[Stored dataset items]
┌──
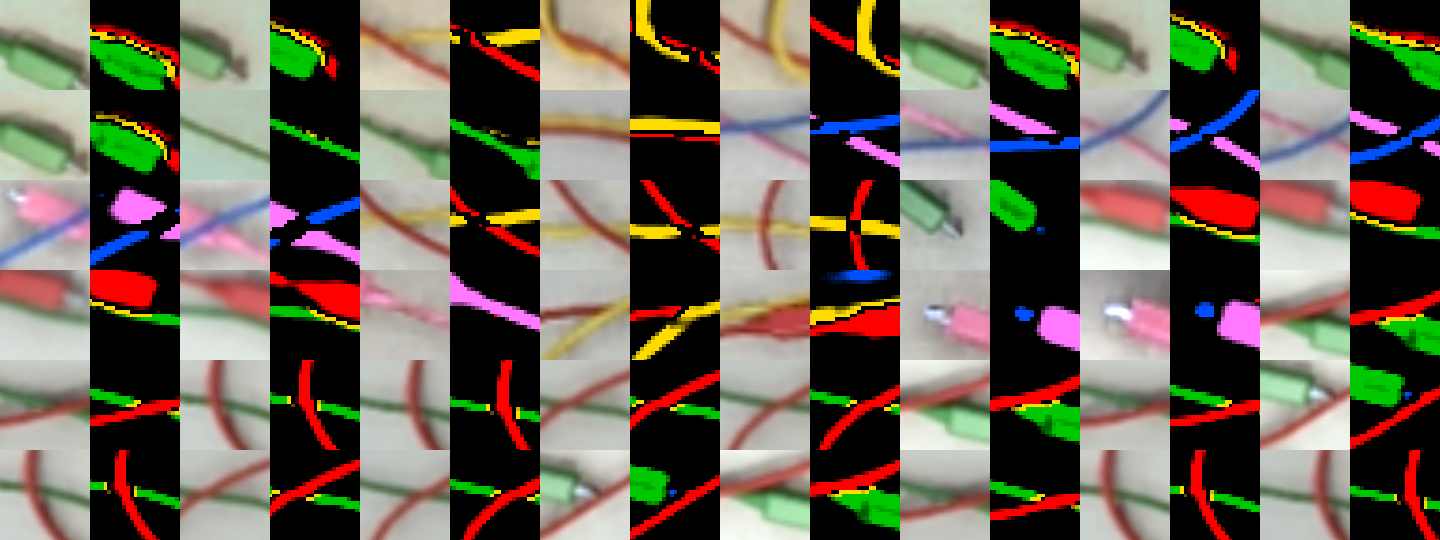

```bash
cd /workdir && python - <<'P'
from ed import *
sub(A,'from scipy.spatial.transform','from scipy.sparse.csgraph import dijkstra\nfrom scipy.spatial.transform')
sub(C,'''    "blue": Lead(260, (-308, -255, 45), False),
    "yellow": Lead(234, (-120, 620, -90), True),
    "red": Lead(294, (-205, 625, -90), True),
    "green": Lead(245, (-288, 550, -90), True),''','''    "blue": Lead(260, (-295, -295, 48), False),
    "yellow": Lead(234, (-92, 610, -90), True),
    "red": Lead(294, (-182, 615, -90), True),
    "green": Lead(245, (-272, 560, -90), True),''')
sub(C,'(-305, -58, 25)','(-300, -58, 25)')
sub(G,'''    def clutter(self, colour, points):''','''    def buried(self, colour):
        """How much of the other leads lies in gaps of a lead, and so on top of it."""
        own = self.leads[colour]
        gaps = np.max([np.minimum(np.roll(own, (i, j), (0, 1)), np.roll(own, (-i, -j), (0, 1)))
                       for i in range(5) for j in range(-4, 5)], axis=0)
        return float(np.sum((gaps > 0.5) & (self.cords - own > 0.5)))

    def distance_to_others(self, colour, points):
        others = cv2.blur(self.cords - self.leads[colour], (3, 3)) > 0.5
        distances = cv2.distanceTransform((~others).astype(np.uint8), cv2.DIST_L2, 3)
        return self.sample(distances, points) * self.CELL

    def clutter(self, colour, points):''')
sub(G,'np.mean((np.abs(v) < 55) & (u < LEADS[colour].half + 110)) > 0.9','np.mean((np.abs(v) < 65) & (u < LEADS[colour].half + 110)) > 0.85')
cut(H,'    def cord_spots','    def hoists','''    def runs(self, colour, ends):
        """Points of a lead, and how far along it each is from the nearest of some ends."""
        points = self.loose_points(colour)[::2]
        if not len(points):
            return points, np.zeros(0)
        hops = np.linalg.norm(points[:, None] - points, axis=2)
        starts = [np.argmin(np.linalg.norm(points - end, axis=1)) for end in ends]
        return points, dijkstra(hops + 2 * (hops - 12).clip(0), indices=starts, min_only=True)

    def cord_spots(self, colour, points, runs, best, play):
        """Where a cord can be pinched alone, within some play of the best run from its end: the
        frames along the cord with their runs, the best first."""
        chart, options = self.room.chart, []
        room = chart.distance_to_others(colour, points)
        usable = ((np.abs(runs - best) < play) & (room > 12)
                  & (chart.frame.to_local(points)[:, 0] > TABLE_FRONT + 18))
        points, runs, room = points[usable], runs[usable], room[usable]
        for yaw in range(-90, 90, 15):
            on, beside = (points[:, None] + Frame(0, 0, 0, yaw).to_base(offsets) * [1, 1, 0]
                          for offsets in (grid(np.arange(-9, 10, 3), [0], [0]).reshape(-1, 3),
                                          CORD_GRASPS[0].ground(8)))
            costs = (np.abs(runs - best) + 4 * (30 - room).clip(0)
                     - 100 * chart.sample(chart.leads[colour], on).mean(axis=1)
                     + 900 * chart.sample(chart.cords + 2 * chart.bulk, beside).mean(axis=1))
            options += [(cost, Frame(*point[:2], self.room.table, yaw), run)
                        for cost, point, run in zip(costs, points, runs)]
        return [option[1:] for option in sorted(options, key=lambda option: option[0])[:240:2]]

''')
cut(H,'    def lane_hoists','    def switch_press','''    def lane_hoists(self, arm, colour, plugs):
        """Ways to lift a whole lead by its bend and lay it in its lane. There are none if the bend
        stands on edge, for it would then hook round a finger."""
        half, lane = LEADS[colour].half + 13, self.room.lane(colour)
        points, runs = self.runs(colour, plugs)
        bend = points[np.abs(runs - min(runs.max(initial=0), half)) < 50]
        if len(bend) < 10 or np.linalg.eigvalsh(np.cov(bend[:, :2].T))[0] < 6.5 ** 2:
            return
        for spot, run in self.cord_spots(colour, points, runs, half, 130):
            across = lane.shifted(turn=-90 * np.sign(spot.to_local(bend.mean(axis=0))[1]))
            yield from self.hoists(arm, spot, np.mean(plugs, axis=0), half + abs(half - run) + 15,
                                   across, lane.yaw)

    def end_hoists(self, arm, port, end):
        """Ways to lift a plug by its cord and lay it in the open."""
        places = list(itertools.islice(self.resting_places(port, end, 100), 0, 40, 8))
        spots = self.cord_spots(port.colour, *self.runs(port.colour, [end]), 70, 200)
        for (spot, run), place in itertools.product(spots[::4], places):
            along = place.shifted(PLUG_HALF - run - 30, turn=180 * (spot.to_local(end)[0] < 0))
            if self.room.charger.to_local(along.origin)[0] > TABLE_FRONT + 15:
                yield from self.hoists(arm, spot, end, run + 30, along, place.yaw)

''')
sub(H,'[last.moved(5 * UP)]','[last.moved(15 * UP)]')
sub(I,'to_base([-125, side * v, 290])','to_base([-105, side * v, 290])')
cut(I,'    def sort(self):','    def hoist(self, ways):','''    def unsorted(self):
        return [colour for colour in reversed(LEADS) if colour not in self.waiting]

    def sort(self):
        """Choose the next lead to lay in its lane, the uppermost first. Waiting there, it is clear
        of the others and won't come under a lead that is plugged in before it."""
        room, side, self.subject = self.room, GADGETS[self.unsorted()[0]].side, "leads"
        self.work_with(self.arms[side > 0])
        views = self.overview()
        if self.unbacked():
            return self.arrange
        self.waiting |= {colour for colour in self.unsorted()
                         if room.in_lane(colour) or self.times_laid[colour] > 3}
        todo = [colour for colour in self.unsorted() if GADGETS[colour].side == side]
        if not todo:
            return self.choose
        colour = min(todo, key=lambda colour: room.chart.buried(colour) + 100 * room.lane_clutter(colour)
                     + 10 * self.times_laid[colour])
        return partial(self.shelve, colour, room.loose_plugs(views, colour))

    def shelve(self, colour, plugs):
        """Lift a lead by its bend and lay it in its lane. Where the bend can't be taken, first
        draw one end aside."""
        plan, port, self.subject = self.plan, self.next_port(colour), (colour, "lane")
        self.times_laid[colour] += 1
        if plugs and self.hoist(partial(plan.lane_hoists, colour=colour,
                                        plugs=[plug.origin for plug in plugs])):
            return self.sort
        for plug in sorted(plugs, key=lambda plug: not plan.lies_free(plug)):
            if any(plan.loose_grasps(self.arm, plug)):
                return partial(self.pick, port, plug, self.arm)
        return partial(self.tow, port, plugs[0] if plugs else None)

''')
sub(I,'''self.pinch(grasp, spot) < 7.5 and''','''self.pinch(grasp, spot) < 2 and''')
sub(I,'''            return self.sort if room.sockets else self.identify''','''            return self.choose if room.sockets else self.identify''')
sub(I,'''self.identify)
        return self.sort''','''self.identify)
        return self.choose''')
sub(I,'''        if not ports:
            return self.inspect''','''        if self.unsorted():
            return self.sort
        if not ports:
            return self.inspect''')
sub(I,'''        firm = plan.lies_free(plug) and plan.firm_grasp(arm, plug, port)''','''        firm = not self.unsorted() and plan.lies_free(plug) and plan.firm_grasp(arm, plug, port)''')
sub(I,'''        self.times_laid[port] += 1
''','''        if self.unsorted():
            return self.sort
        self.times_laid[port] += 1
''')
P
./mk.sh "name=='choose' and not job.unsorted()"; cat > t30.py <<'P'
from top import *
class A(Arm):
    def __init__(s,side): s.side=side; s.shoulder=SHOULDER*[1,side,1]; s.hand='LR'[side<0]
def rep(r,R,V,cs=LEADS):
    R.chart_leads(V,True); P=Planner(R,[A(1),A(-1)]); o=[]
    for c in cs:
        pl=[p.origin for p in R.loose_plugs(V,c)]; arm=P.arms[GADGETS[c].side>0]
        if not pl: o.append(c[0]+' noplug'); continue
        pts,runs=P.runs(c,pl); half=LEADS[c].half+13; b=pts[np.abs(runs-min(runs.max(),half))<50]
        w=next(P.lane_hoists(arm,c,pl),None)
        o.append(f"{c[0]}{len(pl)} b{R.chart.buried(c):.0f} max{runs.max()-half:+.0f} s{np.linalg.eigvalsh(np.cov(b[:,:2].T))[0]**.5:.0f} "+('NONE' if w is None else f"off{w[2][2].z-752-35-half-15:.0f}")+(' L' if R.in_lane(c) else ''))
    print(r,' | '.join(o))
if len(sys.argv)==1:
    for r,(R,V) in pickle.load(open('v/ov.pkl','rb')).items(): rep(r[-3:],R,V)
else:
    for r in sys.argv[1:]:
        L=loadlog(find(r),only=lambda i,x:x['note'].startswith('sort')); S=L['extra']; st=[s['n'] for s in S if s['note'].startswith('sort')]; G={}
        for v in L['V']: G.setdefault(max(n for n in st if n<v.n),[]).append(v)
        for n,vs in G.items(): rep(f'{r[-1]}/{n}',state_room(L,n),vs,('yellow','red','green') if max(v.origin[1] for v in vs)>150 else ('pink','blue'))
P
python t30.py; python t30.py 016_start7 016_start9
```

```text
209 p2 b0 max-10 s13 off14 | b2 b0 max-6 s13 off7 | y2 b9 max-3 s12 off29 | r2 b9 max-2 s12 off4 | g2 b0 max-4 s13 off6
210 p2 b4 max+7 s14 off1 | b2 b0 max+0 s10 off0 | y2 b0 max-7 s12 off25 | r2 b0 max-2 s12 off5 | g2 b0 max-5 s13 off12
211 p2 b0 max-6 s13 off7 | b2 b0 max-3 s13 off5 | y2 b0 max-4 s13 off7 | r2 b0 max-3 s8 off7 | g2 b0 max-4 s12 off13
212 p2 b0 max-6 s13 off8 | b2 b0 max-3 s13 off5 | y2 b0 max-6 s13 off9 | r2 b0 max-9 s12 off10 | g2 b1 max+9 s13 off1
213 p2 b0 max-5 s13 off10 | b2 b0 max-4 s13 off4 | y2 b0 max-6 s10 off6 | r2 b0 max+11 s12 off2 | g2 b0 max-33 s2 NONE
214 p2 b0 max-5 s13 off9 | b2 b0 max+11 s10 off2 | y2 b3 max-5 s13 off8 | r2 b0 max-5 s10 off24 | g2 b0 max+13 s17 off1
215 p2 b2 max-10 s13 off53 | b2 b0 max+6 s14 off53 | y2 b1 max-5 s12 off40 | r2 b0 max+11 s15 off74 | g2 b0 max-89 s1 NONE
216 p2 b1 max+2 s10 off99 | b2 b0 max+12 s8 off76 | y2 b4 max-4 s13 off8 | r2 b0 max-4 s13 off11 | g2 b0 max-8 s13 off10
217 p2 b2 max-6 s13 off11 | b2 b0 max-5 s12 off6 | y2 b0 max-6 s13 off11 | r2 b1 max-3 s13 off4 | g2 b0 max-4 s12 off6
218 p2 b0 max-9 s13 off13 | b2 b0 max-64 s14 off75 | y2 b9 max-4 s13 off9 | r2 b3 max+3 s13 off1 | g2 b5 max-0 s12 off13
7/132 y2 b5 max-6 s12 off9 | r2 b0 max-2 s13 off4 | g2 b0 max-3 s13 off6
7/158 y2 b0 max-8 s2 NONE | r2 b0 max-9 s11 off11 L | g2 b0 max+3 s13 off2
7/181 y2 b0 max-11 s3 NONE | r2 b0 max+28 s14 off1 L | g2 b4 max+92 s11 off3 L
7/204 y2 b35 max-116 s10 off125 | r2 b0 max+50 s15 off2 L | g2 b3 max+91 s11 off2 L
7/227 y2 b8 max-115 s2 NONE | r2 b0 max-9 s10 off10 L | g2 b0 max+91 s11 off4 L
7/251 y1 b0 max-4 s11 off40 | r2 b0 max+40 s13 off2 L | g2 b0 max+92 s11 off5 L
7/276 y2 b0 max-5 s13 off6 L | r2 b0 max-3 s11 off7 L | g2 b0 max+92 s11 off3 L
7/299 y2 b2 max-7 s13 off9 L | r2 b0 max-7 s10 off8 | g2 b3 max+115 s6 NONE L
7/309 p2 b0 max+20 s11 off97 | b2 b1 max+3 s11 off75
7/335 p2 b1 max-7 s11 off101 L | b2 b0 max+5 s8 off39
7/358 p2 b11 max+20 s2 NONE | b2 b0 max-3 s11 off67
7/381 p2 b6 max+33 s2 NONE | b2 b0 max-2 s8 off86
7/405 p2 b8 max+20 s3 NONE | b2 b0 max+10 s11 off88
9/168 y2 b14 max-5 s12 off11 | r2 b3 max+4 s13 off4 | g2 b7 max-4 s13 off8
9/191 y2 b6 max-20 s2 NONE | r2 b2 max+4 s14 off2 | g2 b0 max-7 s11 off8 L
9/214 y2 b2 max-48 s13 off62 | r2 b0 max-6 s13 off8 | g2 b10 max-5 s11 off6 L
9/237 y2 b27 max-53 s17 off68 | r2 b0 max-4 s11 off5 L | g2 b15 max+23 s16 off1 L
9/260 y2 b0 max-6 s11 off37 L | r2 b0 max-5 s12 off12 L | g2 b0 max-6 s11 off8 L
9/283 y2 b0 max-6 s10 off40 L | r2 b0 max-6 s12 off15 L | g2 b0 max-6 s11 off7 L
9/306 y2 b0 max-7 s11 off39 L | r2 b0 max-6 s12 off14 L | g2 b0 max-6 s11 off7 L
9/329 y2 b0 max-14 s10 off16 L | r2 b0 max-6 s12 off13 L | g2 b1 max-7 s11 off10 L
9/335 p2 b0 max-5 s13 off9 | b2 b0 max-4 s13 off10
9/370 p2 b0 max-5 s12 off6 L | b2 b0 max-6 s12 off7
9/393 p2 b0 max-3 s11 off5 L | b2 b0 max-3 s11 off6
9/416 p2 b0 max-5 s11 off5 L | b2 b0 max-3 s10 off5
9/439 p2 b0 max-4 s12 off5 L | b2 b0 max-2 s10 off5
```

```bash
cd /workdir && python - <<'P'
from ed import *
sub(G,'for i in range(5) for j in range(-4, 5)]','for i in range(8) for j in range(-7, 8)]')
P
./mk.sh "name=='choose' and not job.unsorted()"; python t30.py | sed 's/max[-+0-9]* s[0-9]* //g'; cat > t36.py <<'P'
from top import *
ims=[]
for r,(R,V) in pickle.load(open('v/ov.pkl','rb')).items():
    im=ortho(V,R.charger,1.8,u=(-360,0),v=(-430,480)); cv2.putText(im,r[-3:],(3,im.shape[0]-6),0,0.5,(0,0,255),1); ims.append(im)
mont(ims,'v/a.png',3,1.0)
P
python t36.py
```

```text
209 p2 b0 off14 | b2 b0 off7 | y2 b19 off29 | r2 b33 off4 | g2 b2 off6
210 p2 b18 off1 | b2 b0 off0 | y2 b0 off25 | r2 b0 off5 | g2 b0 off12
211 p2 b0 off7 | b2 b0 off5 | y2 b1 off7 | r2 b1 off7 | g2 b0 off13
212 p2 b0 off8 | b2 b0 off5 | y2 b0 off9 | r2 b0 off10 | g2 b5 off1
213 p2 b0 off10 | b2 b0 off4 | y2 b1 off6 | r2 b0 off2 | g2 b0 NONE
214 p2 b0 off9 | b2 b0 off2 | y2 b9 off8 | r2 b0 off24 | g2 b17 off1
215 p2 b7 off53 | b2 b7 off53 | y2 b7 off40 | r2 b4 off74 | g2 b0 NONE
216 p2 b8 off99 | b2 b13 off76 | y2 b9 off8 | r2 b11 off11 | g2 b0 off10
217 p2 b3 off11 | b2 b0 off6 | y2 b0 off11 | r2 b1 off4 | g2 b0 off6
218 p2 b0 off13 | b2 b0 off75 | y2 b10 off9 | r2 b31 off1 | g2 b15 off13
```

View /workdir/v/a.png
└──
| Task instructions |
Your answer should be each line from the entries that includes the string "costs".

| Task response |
            costs = (np.abs(runs - best) + 4 * (30 - room).clip(0)
                        for cost, point, run in zip(costs, points, runs)]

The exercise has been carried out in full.